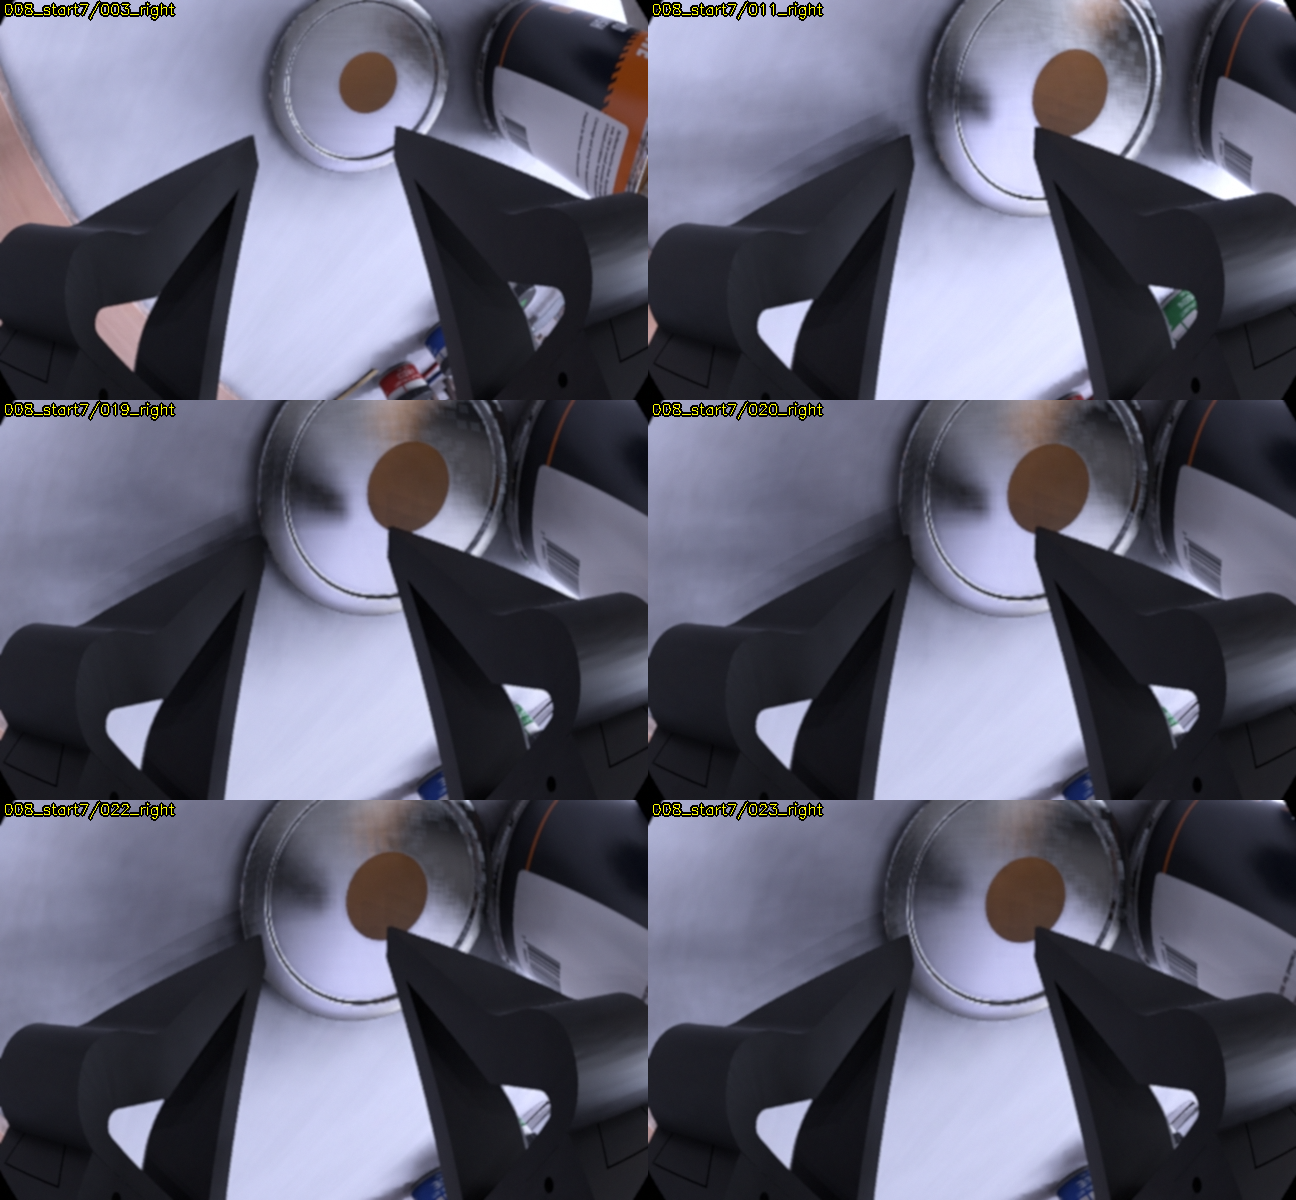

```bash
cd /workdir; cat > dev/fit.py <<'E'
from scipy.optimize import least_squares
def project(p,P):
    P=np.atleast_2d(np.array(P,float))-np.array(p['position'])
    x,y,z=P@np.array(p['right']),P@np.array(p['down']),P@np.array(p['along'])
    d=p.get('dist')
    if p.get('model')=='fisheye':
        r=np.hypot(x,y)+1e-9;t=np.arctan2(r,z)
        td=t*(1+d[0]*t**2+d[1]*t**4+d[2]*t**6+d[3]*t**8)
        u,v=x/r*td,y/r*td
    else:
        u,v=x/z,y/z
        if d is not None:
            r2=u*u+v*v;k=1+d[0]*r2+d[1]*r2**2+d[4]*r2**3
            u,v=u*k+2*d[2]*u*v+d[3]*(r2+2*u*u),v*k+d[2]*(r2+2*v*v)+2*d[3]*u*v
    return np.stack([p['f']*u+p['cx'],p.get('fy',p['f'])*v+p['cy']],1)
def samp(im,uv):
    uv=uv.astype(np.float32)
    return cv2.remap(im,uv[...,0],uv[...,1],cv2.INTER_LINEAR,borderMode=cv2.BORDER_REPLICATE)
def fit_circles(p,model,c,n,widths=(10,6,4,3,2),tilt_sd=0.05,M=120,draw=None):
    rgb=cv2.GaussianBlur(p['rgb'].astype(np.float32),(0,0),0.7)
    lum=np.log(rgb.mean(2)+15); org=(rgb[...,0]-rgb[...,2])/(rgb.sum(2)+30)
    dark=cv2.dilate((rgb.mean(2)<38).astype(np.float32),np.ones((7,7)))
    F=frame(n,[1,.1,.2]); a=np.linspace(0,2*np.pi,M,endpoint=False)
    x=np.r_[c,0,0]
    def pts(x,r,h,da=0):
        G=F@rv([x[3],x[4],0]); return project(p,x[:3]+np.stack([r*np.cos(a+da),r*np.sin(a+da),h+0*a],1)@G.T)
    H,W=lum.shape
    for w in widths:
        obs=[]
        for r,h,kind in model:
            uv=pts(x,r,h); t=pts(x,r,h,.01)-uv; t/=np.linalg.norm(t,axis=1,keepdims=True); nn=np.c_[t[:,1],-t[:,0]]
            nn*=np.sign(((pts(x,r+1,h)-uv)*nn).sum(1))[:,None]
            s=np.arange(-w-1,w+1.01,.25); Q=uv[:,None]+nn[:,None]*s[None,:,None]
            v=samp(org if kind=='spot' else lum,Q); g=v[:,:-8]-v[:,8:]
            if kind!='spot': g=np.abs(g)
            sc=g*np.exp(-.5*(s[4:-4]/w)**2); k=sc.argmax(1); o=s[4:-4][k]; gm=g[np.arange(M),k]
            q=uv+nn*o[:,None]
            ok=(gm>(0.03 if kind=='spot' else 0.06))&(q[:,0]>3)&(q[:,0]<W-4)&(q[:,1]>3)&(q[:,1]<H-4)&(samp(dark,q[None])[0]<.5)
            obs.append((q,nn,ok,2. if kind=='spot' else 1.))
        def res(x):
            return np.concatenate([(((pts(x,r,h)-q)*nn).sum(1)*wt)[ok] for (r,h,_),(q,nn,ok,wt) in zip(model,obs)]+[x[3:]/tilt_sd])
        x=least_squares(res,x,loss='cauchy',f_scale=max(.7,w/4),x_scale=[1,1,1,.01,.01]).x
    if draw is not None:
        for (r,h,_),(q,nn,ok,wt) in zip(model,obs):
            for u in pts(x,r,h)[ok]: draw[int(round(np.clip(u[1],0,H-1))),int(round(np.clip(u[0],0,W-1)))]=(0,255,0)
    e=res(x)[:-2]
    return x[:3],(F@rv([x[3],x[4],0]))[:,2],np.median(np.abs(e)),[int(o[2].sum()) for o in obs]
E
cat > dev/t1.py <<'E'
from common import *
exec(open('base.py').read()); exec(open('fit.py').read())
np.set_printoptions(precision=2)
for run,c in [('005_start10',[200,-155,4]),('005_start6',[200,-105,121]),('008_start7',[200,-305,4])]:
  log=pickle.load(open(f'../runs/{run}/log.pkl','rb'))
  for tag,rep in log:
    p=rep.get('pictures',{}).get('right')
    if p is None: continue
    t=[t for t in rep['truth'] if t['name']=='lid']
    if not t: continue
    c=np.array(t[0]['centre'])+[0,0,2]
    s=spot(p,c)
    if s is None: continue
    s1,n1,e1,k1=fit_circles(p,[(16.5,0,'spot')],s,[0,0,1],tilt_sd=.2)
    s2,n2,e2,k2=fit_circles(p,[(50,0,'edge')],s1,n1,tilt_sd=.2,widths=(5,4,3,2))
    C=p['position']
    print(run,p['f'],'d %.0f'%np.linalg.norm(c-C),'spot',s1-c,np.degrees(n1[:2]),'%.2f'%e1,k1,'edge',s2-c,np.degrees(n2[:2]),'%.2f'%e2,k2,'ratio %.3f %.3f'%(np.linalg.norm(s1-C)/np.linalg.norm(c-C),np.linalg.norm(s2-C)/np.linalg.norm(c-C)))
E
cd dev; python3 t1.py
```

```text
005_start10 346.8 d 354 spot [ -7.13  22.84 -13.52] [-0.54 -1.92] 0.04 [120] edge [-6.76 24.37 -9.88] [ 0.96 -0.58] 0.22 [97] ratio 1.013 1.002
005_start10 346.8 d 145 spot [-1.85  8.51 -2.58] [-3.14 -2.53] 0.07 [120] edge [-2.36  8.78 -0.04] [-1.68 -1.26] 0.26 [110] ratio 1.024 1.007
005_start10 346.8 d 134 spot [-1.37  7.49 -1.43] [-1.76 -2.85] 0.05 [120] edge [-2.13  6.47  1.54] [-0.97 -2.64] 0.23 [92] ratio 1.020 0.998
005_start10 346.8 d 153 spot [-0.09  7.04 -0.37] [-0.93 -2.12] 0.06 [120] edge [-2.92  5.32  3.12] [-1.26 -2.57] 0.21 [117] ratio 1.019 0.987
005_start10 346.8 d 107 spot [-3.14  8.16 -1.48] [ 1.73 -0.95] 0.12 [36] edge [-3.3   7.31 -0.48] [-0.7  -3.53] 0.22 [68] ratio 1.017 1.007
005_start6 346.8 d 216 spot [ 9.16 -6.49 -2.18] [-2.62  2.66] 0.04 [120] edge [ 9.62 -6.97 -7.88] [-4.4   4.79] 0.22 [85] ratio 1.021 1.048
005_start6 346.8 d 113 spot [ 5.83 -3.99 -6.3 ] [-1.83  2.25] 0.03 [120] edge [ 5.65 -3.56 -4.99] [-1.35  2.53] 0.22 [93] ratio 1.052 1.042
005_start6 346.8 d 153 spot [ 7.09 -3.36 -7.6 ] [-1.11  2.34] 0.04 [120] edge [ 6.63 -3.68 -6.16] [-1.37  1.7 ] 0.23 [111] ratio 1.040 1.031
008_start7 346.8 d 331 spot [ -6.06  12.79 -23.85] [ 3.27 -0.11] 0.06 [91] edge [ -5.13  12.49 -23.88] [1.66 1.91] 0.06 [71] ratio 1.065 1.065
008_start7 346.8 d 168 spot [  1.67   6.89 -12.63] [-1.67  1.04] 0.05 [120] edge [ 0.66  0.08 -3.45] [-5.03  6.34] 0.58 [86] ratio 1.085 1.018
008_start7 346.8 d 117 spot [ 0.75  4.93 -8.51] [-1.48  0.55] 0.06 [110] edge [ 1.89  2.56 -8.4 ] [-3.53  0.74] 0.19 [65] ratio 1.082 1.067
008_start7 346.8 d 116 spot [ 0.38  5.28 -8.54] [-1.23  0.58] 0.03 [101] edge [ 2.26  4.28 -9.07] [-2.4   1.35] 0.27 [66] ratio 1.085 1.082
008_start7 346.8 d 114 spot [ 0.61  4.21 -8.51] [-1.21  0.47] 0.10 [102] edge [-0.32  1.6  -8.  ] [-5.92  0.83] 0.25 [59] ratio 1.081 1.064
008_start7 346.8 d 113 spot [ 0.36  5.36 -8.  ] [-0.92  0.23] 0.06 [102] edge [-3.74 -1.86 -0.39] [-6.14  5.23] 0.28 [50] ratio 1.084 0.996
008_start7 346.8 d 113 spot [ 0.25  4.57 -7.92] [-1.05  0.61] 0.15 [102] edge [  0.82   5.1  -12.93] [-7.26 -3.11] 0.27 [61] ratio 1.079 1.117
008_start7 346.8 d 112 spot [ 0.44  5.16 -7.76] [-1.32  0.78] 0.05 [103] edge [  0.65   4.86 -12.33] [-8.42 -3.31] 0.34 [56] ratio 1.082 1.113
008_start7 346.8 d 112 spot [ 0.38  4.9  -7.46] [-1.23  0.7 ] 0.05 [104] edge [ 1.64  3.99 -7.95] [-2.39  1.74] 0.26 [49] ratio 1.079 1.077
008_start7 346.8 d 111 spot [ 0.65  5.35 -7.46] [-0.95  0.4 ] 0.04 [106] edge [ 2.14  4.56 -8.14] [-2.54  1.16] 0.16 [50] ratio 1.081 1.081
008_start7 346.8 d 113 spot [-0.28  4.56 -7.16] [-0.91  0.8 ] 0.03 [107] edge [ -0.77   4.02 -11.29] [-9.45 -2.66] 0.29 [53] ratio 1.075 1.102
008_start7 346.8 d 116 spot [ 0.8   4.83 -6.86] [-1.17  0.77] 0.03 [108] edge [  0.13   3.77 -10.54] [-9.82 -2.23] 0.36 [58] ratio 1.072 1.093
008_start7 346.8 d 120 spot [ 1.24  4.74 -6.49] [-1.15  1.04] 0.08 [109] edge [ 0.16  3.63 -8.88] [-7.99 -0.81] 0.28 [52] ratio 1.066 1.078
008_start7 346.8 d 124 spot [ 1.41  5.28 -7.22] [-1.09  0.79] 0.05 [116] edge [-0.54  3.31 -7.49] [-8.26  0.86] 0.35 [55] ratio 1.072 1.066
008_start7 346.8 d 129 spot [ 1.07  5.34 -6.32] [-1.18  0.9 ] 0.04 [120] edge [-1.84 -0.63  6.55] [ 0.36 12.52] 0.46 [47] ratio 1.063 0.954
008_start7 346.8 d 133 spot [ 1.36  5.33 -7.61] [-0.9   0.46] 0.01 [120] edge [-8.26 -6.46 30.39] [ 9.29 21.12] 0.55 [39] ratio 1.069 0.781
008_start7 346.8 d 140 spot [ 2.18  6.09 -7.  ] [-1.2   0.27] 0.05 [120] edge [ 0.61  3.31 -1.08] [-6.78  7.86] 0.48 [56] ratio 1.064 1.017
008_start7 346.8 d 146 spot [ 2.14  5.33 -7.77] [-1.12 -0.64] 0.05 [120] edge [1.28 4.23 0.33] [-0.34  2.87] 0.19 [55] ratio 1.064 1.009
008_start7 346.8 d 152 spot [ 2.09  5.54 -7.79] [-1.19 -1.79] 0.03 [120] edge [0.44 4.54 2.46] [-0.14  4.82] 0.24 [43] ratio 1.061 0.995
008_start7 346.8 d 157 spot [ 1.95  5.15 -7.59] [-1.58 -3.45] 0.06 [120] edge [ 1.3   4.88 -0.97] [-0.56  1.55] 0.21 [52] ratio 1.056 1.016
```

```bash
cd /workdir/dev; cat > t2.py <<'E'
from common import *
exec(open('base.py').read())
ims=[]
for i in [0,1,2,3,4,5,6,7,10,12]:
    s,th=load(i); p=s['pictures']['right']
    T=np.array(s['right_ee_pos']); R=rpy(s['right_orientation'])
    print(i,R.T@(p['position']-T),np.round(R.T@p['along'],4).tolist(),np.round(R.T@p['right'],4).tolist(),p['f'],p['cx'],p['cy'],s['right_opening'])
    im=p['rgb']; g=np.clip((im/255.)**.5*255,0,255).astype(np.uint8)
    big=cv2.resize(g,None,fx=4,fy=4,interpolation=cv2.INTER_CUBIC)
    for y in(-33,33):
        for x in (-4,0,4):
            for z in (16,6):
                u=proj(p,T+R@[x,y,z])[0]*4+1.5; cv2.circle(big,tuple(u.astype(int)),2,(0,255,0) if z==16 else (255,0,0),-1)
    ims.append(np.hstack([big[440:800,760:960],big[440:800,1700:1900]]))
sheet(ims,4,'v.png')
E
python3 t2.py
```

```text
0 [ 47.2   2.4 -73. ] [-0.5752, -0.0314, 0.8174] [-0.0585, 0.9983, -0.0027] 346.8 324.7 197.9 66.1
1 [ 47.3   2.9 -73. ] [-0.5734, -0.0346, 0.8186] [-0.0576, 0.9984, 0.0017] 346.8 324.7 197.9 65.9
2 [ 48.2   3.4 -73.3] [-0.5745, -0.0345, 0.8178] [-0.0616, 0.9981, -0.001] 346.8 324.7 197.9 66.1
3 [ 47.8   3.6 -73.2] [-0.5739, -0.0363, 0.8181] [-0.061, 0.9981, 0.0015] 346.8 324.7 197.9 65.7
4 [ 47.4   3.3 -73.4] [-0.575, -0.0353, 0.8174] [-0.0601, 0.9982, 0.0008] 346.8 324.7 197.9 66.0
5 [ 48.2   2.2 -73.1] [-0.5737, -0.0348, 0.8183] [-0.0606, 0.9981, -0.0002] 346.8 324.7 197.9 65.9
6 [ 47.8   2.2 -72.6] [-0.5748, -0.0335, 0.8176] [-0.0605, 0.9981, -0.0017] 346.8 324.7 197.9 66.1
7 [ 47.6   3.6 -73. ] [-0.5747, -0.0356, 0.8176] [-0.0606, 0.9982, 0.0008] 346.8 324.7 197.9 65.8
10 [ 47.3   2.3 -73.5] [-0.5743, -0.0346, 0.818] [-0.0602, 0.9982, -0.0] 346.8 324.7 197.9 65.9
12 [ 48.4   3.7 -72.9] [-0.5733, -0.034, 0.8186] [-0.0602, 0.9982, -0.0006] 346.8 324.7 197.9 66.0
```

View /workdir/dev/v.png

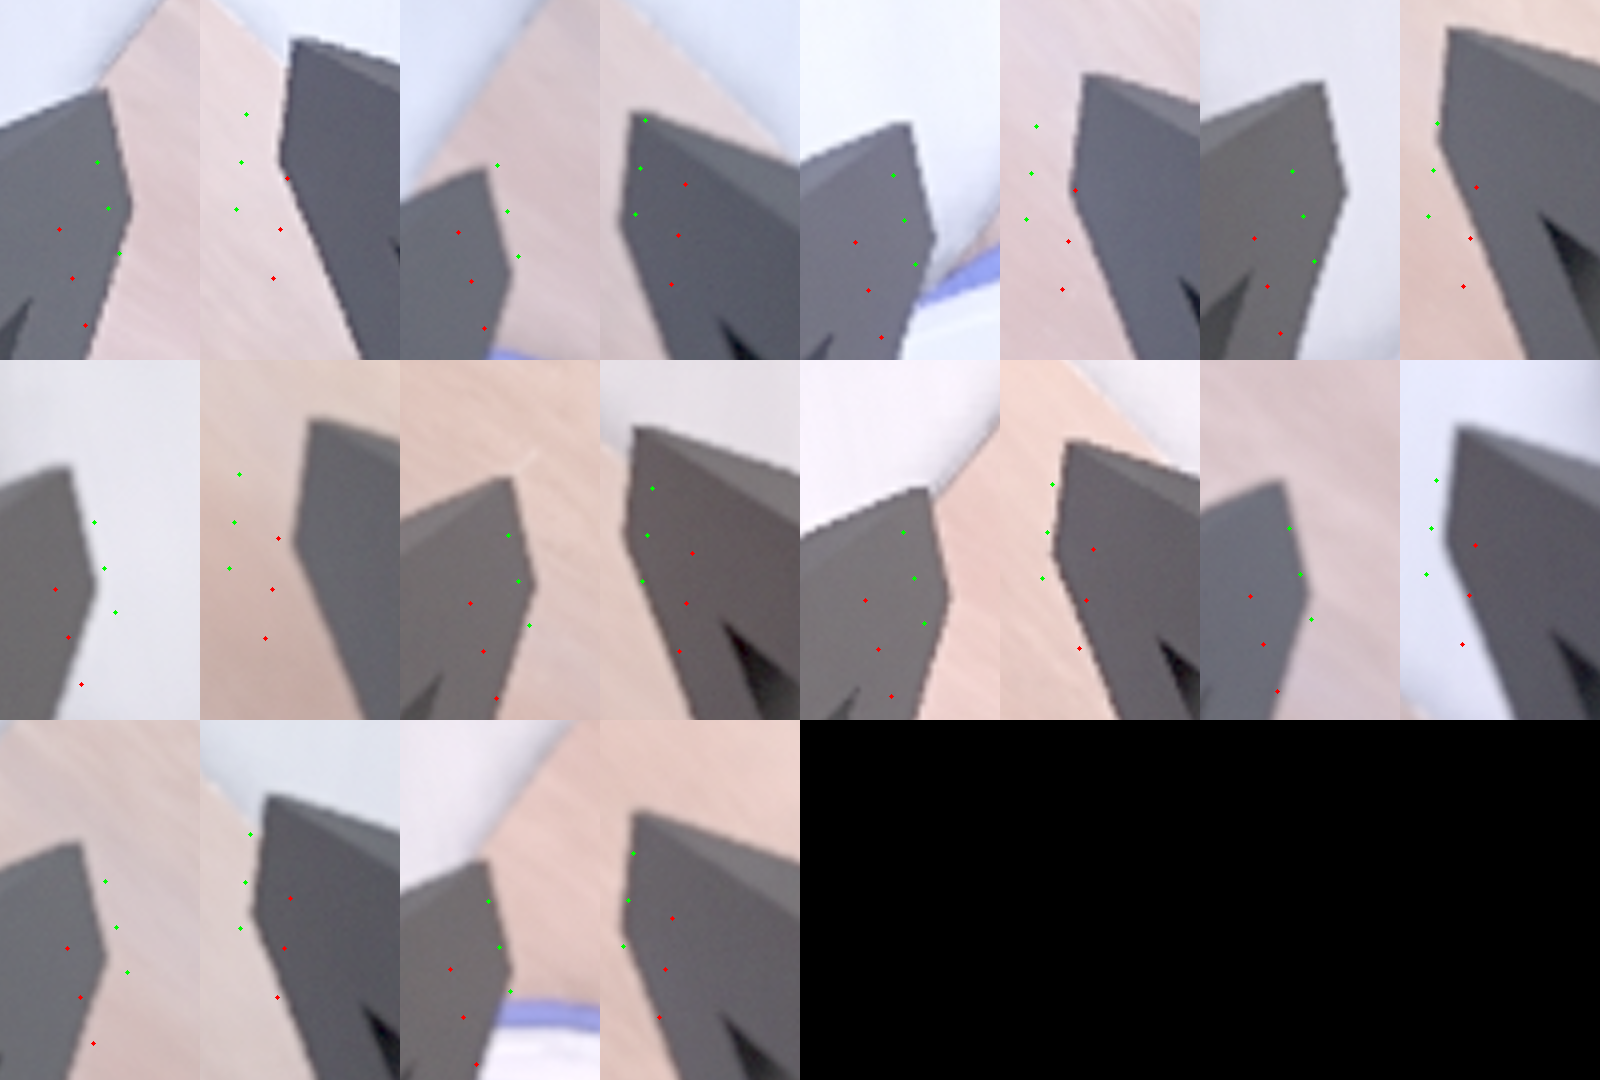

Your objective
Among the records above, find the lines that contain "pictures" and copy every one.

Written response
    p=rep.get('pictures',{}).get('right')
    s,th=load(i); p=s['pictures']['right']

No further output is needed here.